Hallmark then sued Clipper in federal court, alleging that Clipper had
misappropriated Hallmark’s trade secrets to acquire and manage RPG in violation of
MUTSA. A jury agreed with Hallmark and awarded it $21.3 million in compensatory
damages and $10 million in punitive damages. After the verdict, Clipper moved for
judgment as a matter of law, asserting that the jury lacked sufficient evidence from
which to conclude that Hallmark’s PowerPoint presentations constituted trade secrets
under MUTSA, that the verdict gave Hallmark a second recovery for a single injury,
and that the punitive damages assessed against Clipper were inconsistent with
Missouri law and due process.
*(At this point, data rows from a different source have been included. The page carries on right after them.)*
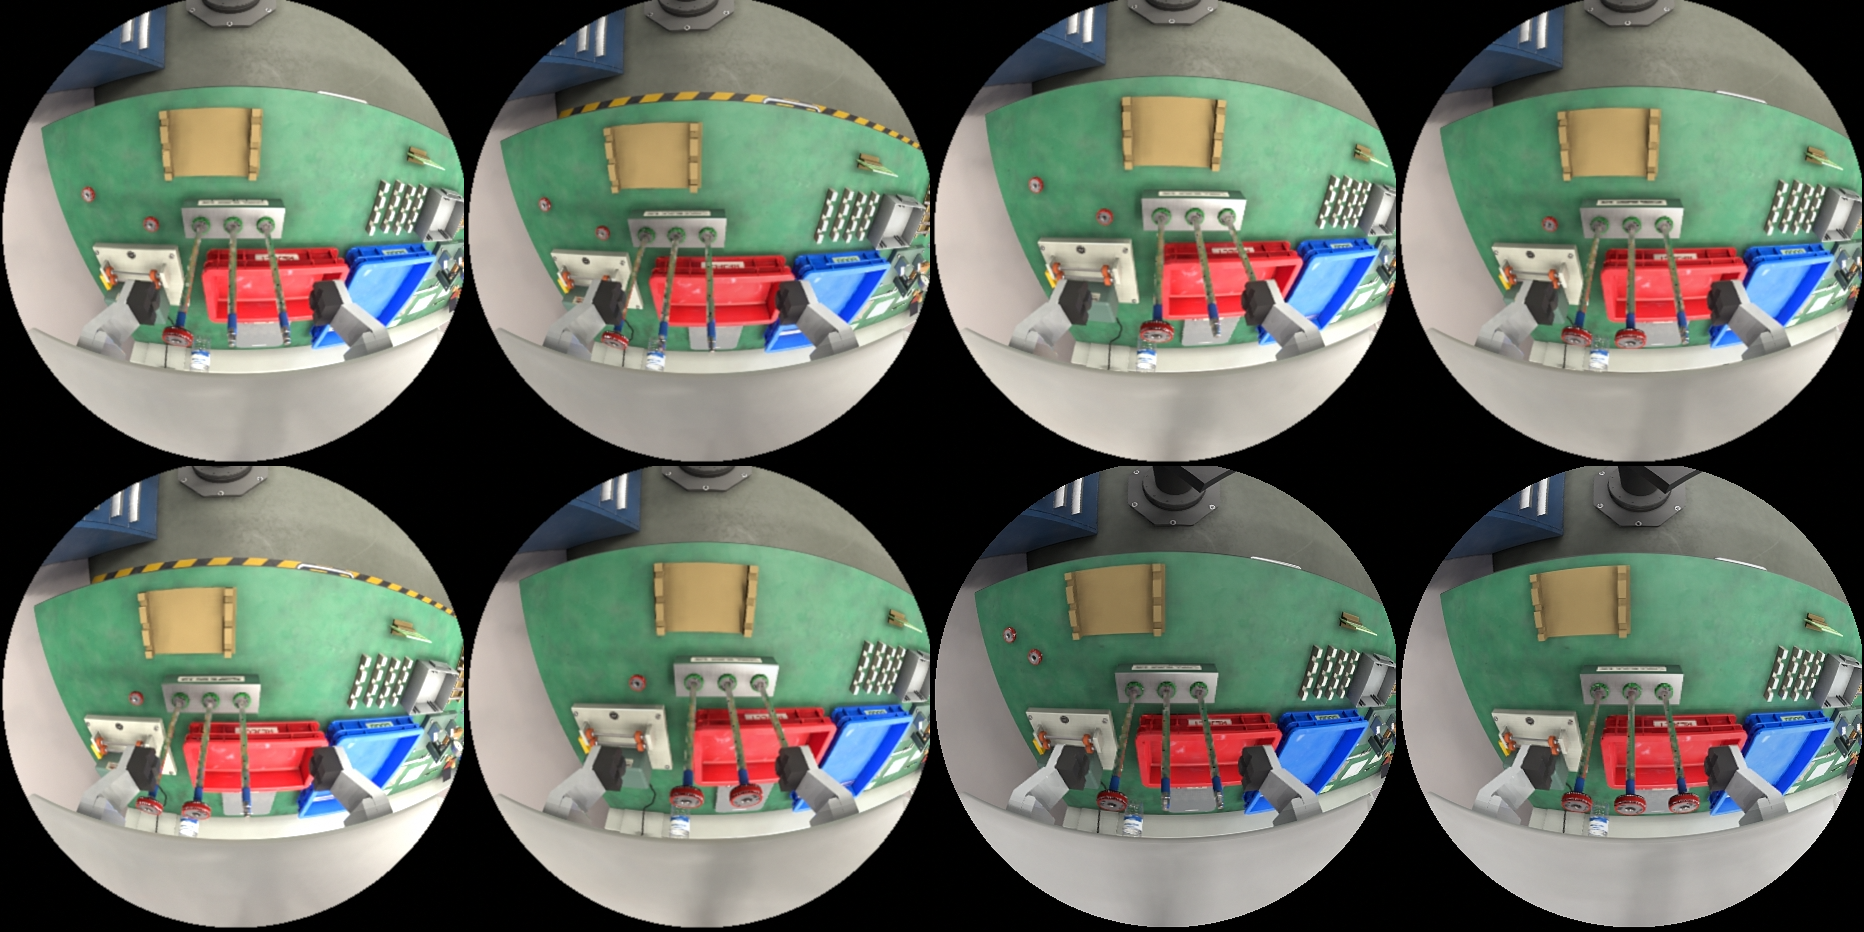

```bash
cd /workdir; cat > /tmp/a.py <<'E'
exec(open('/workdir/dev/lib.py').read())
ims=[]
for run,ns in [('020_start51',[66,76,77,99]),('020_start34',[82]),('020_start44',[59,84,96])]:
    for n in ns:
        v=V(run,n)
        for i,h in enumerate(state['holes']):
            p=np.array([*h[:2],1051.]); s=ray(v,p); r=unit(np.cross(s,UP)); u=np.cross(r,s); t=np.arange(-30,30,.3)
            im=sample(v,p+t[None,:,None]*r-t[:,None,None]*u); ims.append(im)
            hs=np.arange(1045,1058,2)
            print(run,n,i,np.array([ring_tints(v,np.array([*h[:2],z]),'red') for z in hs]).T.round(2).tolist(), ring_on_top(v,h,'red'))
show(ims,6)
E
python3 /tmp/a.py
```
After the court denied that motion, Clipper moved to
alter or amend the judgment under Federal Rule of Civil Procedure 59(e), asserting
that under Missouri’s settlement offset statute, see Mo. Rev. Stat. § 537.060, the jury
verdict should be offset by the amount of Hallmark’s settlement with Monitor. The
district court denied that motion as well, and Clipper appealed both post-verdict
rulings.
II.
The parties present three issues on appeal: first, whether the jury correctly
found that Hallmark’s PowerPoint presentations constituted trade secrets under
MUTSA; second, whether the jury verdict gave Hallmark a double recovery; and
third, whether the imposition of punitive damages against Clipper is permissible
under Missouri law and the Due Process Clause.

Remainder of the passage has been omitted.